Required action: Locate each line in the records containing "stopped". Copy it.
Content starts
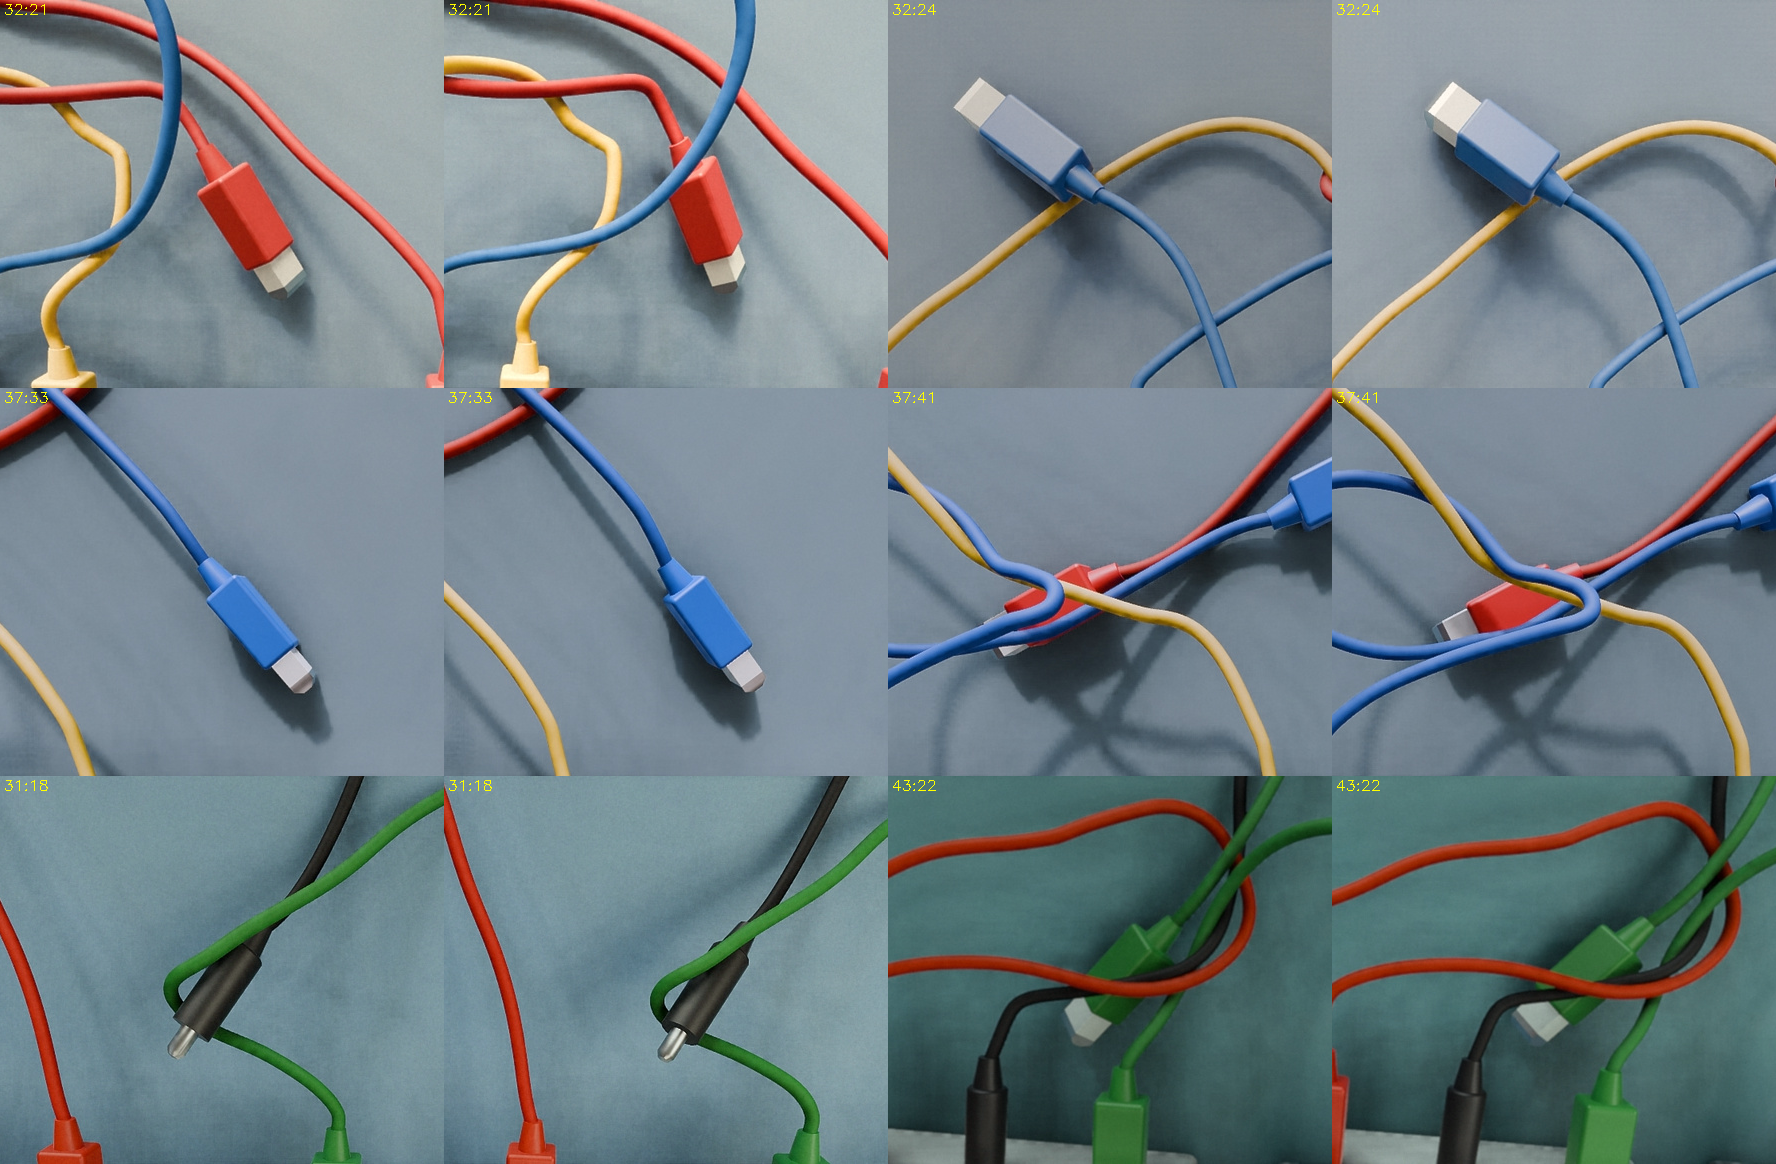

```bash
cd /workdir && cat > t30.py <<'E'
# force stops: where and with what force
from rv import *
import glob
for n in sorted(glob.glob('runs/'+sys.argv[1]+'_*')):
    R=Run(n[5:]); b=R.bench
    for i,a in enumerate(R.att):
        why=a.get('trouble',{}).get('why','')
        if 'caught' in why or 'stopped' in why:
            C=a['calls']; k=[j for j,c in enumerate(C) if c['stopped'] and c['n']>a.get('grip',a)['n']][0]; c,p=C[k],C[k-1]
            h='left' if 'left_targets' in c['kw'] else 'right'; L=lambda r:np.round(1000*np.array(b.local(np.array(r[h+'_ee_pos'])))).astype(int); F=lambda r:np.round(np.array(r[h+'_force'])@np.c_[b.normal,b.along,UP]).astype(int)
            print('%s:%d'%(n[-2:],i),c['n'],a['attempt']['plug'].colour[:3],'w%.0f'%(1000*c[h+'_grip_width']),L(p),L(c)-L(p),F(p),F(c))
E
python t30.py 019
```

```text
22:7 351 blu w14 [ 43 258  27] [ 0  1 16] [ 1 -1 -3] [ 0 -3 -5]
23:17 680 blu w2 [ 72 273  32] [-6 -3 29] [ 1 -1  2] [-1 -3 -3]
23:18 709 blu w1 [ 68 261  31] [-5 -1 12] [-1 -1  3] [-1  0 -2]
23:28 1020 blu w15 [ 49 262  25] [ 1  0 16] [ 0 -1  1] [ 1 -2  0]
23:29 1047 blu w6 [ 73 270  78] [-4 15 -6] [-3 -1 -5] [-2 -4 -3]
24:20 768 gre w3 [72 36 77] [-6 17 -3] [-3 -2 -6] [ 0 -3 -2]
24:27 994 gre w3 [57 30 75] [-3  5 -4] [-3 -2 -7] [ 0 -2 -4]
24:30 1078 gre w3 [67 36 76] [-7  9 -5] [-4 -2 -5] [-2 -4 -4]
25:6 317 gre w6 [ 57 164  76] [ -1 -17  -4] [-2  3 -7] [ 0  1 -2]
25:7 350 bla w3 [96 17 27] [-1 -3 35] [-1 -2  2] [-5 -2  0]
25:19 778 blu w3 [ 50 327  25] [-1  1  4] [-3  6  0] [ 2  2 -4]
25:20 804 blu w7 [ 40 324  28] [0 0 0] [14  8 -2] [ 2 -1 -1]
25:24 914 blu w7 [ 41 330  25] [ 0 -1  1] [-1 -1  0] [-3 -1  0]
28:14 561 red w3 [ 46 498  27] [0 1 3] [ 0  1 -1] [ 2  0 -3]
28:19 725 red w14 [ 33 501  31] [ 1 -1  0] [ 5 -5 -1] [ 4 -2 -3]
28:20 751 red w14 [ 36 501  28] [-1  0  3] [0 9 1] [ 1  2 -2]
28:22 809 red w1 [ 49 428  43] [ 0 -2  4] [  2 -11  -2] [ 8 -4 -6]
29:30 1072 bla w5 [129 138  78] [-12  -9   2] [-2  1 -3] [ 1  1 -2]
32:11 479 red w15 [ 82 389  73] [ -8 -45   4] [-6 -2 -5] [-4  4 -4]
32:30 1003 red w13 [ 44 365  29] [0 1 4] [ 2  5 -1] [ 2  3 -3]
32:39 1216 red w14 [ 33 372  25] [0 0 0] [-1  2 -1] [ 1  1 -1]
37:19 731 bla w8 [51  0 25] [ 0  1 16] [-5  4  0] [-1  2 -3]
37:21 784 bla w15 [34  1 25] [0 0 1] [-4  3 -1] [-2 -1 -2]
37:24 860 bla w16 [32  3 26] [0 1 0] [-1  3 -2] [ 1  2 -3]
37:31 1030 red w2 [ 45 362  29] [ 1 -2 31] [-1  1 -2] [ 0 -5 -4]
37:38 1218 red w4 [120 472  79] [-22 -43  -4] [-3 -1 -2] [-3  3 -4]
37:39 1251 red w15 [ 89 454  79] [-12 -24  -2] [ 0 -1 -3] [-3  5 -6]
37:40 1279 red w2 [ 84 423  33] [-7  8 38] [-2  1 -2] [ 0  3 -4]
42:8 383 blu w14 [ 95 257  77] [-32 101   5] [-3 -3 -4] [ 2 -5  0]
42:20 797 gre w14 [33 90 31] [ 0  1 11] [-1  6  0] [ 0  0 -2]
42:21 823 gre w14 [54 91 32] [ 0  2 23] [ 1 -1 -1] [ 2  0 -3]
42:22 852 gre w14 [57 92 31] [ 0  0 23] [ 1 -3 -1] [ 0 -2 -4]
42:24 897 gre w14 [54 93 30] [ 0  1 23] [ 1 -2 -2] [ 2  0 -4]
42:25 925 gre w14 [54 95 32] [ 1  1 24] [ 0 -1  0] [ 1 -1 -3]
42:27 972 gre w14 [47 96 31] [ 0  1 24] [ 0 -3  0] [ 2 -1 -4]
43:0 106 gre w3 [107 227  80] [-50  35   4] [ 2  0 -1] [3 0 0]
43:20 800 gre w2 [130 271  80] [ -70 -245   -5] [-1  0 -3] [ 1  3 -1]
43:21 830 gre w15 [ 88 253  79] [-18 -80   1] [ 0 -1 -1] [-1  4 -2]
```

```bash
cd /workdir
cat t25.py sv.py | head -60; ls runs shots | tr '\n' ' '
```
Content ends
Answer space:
        if 'caught' in why or 'stopped' in why:
            C=a['calls']; k=[j for j,c in enumerate(C) if c['stopped'] and c['n']>a.get('grip',a)['n']][0]; c,p=C[k],C[k-1]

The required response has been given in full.